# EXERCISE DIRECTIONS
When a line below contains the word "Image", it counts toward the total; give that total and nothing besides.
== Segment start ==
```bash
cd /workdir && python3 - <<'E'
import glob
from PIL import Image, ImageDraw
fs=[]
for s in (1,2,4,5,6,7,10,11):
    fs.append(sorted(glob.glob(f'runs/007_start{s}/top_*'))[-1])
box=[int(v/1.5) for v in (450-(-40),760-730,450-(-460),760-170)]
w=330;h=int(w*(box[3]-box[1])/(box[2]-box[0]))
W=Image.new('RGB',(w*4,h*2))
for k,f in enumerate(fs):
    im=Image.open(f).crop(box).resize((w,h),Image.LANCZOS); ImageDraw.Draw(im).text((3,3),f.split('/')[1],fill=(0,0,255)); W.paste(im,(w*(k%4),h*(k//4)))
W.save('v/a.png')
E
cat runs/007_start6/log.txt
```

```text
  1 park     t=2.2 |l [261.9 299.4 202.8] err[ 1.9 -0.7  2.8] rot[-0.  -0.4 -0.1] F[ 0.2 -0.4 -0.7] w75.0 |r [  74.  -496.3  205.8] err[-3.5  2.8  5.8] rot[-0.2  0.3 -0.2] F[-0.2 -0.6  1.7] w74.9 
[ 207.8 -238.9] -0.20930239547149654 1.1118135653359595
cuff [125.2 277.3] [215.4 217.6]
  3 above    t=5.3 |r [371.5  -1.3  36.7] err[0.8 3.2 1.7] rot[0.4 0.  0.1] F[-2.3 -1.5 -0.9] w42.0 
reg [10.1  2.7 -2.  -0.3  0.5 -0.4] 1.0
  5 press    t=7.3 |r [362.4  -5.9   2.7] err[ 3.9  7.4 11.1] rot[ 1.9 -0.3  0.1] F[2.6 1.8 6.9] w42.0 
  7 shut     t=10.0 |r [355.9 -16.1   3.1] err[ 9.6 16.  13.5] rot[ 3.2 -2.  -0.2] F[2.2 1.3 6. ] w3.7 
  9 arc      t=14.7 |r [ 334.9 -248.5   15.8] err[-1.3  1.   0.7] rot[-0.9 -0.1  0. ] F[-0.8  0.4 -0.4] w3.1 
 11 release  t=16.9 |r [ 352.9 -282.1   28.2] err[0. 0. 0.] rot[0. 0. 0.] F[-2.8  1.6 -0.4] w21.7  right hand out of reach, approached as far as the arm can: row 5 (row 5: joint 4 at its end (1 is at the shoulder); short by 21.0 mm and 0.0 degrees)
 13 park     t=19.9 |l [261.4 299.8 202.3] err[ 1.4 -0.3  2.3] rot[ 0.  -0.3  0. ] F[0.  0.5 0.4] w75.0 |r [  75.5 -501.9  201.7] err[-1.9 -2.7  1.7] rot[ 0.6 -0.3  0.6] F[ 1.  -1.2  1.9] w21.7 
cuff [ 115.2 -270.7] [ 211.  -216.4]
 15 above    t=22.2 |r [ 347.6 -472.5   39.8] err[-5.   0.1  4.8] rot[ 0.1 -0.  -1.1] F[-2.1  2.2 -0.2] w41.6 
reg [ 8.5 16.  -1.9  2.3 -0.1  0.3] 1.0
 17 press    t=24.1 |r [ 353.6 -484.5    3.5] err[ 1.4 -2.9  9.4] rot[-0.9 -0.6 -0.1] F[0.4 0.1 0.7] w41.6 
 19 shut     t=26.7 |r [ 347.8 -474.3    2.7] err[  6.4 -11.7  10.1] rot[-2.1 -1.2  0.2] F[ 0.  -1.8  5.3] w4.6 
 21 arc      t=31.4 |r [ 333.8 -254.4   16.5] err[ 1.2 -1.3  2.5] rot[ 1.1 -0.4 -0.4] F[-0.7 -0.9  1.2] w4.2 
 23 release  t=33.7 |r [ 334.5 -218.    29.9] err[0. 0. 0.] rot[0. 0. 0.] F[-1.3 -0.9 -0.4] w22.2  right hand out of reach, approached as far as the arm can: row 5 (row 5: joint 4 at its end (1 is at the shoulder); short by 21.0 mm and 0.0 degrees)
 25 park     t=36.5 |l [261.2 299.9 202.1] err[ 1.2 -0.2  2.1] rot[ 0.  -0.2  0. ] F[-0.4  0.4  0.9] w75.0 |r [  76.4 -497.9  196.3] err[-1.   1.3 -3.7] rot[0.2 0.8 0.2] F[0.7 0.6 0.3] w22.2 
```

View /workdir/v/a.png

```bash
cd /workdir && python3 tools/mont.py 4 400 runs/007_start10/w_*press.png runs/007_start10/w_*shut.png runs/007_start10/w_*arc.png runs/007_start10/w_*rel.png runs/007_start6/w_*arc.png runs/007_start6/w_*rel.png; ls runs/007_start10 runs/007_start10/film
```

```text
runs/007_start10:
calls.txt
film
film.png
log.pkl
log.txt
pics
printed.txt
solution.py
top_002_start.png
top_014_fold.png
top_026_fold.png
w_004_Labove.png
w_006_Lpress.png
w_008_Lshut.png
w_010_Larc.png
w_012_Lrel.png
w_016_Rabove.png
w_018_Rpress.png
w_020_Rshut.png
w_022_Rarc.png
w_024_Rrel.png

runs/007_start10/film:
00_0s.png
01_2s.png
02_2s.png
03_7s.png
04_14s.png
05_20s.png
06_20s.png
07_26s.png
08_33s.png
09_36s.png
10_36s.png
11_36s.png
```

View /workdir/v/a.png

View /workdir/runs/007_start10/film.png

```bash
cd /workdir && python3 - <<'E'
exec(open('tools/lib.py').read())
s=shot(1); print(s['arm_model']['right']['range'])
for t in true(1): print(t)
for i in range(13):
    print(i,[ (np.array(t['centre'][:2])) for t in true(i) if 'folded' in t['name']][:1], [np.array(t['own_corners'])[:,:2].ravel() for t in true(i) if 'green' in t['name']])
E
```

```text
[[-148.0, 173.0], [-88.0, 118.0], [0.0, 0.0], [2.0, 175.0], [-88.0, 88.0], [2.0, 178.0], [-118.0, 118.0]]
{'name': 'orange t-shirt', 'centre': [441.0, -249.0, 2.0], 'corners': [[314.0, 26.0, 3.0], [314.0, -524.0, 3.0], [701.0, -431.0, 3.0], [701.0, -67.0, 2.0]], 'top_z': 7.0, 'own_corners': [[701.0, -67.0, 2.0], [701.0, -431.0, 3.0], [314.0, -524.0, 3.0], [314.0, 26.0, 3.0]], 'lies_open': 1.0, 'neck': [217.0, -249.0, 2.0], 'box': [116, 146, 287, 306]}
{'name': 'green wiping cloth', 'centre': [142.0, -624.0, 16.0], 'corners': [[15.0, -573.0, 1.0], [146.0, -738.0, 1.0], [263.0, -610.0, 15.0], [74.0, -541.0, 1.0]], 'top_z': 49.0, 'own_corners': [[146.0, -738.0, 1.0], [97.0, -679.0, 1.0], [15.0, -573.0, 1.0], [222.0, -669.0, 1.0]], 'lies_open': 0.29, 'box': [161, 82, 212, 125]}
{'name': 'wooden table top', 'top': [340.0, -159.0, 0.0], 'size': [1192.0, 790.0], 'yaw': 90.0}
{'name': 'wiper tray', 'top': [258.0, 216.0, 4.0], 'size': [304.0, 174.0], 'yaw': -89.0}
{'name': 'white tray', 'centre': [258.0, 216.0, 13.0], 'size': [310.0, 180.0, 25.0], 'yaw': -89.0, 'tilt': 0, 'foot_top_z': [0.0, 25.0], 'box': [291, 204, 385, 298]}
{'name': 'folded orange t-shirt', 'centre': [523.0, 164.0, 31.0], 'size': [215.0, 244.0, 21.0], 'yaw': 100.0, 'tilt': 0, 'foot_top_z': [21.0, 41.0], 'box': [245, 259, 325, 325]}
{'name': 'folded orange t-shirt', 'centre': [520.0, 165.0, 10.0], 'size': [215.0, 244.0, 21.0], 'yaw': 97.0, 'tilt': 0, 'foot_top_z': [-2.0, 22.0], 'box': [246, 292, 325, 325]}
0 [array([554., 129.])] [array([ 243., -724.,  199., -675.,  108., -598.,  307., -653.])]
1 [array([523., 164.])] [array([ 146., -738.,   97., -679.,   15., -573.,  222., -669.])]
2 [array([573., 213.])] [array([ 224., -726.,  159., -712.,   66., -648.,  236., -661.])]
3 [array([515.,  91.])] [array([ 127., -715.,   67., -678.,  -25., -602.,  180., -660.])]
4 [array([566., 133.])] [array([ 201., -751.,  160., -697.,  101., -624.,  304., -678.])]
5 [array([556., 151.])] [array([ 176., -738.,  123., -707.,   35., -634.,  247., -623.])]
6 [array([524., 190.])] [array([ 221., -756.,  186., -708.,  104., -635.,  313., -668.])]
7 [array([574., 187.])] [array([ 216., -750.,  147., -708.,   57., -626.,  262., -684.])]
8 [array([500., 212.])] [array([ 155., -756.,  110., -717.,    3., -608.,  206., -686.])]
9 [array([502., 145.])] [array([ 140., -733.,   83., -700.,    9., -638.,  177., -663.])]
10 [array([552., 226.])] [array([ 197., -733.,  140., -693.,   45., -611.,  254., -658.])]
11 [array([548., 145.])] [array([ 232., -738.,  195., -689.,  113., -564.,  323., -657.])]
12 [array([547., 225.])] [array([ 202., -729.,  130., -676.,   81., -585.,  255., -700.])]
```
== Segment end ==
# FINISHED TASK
3